Scales with the table, but same issue as above - once the table has
an optimal size, it doesn't stop.
- Install one more dynamic system to move the tuples to a better page,
one the users don't directly control (yet to be designed).
I don't know if or when this will be implemented and what benefits
it will have, but we don't have access to a lot of state in
table_tuple_update or heap_update, so any data needs special lookup.
- Let users keep using VACUUM FULL and CLUSTER instead.
I don't think this is a reasonable solution.
> In a way, this parameter is a lot like work_mem, which is notoriously
> very difficult to tune. If you set it too high, you run out of memory.
> If you set it too low, you get bad plans. You can switch from having
> one of those problems to having the other very quickly as load changs,
> and sometimes you can have both at the same time. If an omniscient
> oracle could set work_mem properly for every query based not only on
> what the query does but the state of the system at that moment, it
> would still be a very crude parameter, and since omniscient oracles
> are rare in practice, problems are reasonably common. I think that if
> we add this parameter, it's going to end up in the same category. A
> lot of people will ignore it, and they'll be OK, but 30% of the people
> who do try to use it will shoot themselves in the foot, or something
> like that.
The "shoot yourself in the foot" in this case is limited to "your
UPDATE statement's performance is potentially Y times worse due to
forced FSM lookups for every update at the end of the table". I'll
admit that this is not great, but I'd say it is also not the end of
the world, and still much better than the performance differences that
you can see when the plan changes due to an updated work_mem.
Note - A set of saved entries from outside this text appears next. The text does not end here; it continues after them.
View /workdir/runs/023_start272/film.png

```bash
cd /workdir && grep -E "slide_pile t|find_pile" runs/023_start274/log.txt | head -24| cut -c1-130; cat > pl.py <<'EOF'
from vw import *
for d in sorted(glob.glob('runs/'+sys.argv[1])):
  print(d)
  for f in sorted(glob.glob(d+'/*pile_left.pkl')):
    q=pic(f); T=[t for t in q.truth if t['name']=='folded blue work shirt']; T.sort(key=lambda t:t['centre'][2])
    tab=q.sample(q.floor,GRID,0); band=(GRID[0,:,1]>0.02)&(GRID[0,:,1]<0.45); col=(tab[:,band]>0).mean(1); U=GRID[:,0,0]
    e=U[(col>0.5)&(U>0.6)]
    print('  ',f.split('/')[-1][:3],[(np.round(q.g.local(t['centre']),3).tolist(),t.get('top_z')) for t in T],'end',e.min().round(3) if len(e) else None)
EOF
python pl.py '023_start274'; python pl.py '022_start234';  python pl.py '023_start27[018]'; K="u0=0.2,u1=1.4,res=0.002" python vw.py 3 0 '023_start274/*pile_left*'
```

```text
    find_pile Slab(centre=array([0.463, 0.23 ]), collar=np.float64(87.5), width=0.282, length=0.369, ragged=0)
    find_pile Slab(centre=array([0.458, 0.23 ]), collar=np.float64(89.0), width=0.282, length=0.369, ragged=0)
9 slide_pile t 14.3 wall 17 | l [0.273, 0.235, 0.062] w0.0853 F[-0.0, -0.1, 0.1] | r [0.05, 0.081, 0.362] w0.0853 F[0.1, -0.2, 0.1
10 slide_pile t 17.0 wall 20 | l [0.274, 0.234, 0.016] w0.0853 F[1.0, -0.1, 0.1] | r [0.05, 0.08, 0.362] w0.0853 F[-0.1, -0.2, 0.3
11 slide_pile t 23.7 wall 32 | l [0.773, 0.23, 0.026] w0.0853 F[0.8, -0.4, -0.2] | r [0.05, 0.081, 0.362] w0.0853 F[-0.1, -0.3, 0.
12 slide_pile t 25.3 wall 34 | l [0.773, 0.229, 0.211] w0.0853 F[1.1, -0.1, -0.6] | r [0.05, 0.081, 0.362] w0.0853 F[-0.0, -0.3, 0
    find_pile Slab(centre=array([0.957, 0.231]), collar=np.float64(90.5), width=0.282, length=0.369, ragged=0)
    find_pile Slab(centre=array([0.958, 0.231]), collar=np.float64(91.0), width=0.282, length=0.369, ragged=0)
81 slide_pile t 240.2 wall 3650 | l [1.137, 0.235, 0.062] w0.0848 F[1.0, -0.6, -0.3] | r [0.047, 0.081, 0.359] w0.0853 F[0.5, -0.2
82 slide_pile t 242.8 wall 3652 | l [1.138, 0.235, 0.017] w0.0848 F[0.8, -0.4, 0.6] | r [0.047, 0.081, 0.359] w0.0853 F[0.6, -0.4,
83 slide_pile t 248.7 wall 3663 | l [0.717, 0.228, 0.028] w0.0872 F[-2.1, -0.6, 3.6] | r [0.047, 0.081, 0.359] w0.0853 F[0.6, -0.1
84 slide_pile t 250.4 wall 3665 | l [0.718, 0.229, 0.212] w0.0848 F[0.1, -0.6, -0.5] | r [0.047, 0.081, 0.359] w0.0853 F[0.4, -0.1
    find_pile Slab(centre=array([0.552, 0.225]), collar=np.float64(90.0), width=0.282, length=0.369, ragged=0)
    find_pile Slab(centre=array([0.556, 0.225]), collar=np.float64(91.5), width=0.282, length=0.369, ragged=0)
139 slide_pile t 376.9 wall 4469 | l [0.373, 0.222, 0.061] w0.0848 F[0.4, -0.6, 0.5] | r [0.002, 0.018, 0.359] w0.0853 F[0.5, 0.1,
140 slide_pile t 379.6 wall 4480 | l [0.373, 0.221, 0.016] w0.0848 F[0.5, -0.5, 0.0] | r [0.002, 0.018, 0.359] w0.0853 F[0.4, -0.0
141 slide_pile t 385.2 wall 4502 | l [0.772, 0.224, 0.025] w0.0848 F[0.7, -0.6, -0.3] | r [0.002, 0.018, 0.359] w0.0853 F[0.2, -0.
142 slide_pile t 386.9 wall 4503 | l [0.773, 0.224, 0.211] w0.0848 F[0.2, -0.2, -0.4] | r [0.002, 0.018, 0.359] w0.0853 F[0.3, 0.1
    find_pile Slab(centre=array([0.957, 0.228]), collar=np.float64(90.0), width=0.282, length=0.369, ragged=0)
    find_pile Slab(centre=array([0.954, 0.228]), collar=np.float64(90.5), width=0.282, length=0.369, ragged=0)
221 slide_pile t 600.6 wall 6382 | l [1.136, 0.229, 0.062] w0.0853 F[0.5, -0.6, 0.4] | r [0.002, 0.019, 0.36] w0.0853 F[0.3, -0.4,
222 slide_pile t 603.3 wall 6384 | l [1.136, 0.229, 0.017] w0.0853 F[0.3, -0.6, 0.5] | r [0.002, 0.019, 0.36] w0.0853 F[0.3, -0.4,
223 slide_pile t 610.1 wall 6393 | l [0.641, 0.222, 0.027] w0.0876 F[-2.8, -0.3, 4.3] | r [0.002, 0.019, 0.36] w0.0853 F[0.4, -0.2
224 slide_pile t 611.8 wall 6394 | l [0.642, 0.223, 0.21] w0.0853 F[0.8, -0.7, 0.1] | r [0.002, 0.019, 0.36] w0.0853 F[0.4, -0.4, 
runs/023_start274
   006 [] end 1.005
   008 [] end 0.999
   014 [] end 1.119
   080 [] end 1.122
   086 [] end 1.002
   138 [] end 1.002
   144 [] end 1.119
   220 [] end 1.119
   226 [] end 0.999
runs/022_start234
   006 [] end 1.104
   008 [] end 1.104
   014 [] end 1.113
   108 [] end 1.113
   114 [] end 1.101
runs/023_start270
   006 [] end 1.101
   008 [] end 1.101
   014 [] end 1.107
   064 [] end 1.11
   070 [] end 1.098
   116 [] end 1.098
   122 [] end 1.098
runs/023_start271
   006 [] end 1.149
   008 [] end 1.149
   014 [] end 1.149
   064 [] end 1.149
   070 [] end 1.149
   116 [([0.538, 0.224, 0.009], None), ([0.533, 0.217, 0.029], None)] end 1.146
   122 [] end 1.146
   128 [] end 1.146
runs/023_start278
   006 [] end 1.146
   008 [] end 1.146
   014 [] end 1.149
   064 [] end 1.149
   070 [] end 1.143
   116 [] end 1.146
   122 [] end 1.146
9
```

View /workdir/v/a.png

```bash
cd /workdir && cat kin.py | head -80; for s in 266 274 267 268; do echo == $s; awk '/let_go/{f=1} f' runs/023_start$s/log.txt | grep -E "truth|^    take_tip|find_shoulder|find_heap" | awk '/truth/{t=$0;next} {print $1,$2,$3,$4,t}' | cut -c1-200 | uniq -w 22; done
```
I'd love to have more contextual information available on the table's
free space distribution so that this decision could be made by the
system, but that info just isn't available right now. We don't really
have infrastructure in place that would handle such information
either, and table_tuple_update does not get to use reuse state across
tuples, so any use of information will add cost for every update. With
this patch, the FSM cost is gated behind the storage parameter, and
thus only limited, but I don't think we can store much more than
storage parameters in the Relation data.
VACUUM / ANALYZE could probably create and store sketches about the
free space distribution in the relation, but that would widen the
scope significantly, and I have only limited bandwidth available for
this.
So, while I do plan to implement any small changes or fixes required
to get this in, a major change in direction for this patch won't put
it anywhere high on my active items list.